We spent 3 months touring Australia, first towing a caravan in our Nissan X-Trail (Noel + Edmond), then in a camper we hired from Travellers Autobarn.
The best thing about driving yourself around is that you literally become a little snail. Tie up your home, pray nothing smashes and away you go to your next destination. It’s so much fun to be able to spend a day hiking, diving, swimming or just exploring, and the come back to your cosy little home on wheels.
However, when you first buy a van, you need to make sure that you’re fully equipped for life on the road. There’s no point in scraping by without your van life essentials because it will make you miserable and you’ll regret not planning ahead!
Everything on this list is something that we either used, or mentioned at least 3 times to each other how handy it would be to have.
You might be lucky and buy a van that has plenty of important van life gadgets, or you might be planning to start from scratch and convert your own vehicle.
Either way, make sure you tick off everything on this list before you begin your trip. Luckily for you, I’ve included a FREE printable checklist so that you can physically cross items off as and when you buy them.
I haven’t included the real basics in this article, but I have left some blank spaces on the checklist so you don’t have to worry about forgetting ANYTHING when you’re shopping.
It's a good idea to be prepared with all of your tech before you hit the road. You don't want to be stuck in the middle of nowhere and suddenly realise you could do with an extra charger!
Don’t be like us and buy one last minute at a garage – you’ll spend too much and it’ll probably break!
Everyone should have a USB cigarette lighter charger for those last minute battery charges you forgot to do the night before!
If you have a power bank, you have to remember to charge the thing that charges things, or it’s a pointless piece of tech.
Keep your USB devices going whilst you drive and make sure you buy a charger that is sturdy.

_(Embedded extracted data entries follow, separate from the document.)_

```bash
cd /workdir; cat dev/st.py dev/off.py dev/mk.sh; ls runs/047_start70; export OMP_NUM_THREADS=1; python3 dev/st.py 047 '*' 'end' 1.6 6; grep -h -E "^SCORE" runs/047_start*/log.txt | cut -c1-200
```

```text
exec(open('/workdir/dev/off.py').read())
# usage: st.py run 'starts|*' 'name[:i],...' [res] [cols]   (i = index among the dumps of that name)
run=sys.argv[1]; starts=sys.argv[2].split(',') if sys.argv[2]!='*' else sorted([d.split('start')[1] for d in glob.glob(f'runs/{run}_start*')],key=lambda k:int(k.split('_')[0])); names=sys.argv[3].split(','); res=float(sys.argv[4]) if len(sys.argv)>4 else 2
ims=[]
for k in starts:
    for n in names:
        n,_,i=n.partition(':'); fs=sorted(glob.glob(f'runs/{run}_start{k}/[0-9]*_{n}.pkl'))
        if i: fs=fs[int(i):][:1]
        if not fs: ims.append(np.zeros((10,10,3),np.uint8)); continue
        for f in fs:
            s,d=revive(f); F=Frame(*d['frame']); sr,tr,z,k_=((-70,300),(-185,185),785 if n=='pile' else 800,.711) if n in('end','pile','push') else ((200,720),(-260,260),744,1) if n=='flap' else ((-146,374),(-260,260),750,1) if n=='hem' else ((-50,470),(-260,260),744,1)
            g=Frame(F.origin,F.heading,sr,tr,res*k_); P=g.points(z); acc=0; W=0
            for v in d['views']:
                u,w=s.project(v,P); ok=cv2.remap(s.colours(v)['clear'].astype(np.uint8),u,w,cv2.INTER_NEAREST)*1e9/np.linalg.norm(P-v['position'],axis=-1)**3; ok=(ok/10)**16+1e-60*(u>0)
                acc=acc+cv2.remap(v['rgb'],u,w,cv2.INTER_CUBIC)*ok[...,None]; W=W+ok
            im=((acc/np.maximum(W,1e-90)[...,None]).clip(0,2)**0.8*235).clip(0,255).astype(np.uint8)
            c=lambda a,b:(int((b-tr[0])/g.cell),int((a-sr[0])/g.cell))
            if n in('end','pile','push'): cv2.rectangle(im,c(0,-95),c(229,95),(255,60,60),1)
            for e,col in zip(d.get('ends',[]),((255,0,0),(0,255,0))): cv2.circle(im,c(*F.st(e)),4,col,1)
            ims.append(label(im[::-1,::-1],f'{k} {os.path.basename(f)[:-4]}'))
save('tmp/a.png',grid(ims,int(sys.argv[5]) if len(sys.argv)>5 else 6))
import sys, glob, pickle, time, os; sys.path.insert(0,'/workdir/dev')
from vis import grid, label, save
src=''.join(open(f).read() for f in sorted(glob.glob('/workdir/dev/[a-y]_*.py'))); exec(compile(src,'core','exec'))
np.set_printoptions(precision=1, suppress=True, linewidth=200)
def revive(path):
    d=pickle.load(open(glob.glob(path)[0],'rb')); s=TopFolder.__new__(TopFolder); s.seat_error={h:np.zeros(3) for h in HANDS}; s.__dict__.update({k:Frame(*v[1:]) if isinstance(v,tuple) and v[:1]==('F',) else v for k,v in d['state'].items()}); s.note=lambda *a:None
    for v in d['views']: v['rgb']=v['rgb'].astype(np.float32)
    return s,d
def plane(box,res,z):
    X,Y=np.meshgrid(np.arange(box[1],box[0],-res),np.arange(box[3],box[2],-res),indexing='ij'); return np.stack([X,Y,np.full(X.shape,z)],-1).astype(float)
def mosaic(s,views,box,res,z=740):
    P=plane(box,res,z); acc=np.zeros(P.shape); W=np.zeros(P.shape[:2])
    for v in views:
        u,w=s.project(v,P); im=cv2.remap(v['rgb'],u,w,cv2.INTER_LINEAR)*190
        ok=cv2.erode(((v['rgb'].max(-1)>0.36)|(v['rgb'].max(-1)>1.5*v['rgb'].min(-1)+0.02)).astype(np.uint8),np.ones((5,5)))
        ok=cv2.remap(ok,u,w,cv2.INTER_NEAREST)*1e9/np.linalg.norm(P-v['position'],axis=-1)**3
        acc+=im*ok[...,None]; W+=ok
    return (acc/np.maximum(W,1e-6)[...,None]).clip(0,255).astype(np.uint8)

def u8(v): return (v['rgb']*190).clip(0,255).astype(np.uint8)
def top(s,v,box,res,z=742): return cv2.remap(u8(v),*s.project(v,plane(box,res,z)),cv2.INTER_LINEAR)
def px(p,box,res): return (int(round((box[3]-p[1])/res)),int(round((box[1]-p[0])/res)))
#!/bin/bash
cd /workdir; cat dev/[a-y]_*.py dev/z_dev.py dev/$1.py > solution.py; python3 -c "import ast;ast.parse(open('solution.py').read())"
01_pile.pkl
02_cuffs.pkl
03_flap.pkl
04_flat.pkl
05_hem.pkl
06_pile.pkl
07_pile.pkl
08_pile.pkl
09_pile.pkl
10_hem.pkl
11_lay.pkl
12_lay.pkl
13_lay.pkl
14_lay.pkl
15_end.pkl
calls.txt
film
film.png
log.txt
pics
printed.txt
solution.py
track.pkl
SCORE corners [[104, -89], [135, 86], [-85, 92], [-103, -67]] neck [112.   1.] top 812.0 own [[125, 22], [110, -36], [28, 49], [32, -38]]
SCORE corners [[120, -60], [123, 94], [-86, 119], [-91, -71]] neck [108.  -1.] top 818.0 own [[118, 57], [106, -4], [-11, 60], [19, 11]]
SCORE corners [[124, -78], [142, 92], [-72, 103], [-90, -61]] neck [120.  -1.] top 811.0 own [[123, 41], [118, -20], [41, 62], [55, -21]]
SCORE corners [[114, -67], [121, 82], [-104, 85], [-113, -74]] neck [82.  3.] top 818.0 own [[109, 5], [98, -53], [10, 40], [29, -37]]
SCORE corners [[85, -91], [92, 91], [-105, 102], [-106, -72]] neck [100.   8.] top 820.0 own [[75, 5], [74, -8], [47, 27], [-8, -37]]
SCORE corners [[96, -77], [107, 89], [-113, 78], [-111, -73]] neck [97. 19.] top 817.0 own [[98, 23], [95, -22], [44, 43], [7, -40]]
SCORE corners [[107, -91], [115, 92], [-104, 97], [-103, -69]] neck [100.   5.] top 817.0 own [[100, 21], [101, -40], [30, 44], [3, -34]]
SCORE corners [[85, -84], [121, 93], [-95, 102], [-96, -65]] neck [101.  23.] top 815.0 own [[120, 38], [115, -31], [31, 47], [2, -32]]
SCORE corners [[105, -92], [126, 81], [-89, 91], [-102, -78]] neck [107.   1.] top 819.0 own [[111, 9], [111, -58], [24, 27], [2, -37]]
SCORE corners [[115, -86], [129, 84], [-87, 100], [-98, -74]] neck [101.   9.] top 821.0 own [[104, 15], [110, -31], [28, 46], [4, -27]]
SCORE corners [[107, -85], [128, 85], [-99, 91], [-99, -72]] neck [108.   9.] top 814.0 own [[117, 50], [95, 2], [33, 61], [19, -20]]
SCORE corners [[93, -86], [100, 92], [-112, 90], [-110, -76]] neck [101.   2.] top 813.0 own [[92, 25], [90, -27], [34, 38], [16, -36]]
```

You don’t want to drive for 2 hours thinking you’re charging you phone, only for the plug to have fallen out over a bumpy bit of road 20 minutes into your journey!
This is something that people often forget, and that’s why you’re the hero of the hour when you whip yours out!
You can easily stick to a budget speaker if you don’t plan on using it for big parties, or invest in a high-quality device that’s waterproof, durable and super portable. A speaker is great for Netflix nights and campfires, and you’ll always use one even when you finish your trip so it’s not a waste of money.
Most people (probably including you if you’re reading this!) use their phones on a daily basis.
Nowadays, batter life on smartphones hasn’t got a patch on the old Nokias, so you’ll probably need to charge your phone at least once a day.
My iPhone 6 is still going strong but does need a battery boost throughout the day as well as overnight now, so I found it really handy to have a power bank at the ready when we couldn’t use our van battery power.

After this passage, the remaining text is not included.